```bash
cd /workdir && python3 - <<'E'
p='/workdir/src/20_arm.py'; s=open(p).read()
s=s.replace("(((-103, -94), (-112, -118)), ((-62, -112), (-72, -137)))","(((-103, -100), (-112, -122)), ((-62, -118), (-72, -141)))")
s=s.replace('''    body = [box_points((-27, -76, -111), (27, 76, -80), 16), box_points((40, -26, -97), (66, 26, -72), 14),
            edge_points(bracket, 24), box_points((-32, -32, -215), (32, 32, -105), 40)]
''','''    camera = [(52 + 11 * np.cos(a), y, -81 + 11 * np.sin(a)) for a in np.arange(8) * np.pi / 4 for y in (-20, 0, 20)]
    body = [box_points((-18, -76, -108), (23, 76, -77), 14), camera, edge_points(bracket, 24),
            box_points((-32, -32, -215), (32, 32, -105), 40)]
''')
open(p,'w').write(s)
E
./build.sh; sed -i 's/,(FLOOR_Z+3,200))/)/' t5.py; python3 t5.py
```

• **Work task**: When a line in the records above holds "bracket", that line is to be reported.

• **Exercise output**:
            edge_points(bracket, 24), box_points((-32, -32, -215), (32, 32, -105), 40)]
    body = [box_points((-18, -76, -108), (23, 76, -77), 14), camera, edge_points(bracket, 24),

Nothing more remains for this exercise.